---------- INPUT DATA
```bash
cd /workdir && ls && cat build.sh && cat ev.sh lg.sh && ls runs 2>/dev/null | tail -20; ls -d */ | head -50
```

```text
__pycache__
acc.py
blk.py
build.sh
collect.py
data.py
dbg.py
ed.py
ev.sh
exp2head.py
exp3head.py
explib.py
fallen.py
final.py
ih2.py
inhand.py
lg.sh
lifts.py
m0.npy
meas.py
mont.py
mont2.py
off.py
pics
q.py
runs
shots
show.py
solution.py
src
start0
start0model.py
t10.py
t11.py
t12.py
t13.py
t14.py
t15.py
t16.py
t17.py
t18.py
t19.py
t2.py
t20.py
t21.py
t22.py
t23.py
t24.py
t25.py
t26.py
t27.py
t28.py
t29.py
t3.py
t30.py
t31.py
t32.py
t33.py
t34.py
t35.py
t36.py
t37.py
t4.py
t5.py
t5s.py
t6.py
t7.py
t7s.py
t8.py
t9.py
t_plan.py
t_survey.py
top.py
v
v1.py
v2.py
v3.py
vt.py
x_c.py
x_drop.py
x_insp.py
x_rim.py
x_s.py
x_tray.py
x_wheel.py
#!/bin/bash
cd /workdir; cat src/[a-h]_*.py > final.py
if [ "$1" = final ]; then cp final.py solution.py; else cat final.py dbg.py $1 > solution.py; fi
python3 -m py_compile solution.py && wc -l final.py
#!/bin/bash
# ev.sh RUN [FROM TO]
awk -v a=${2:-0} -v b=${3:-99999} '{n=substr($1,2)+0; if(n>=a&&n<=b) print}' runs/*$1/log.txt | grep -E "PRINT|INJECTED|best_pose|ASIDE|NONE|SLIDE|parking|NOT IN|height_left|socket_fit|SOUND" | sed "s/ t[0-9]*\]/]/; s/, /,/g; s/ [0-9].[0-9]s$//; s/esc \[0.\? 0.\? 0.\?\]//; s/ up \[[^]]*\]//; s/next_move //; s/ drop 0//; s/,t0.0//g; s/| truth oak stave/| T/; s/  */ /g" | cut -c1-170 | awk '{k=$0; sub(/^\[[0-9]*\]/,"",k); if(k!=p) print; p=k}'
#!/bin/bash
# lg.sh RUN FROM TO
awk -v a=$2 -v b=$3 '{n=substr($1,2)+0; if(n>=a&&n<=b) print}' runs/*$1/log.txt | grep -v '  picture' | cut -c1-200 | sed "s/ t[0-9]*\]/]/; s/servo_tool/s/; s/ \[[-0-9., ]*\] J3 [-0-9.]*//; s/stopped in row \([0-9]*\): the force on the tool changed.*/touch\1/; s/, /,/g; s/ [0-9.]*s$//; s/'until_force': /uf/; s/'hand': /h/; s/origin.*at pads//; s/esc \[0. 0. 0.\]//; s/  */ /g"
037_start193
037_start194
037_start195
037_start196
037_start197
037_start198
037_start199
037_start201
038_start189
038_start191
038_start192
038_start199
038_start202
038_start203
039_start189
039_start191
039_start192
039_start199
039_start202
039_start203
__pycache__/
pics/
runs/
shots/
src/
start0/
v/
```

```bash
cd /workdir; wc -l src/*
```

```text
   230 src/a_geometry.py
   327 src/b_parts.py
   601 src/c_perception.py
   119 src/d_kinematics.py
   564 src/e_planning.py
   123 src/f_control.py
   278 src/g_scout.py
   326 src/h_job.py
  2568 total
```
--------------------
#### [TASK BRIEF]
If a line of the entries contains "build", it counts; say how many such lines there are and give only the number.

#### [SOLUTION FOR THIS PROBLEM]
2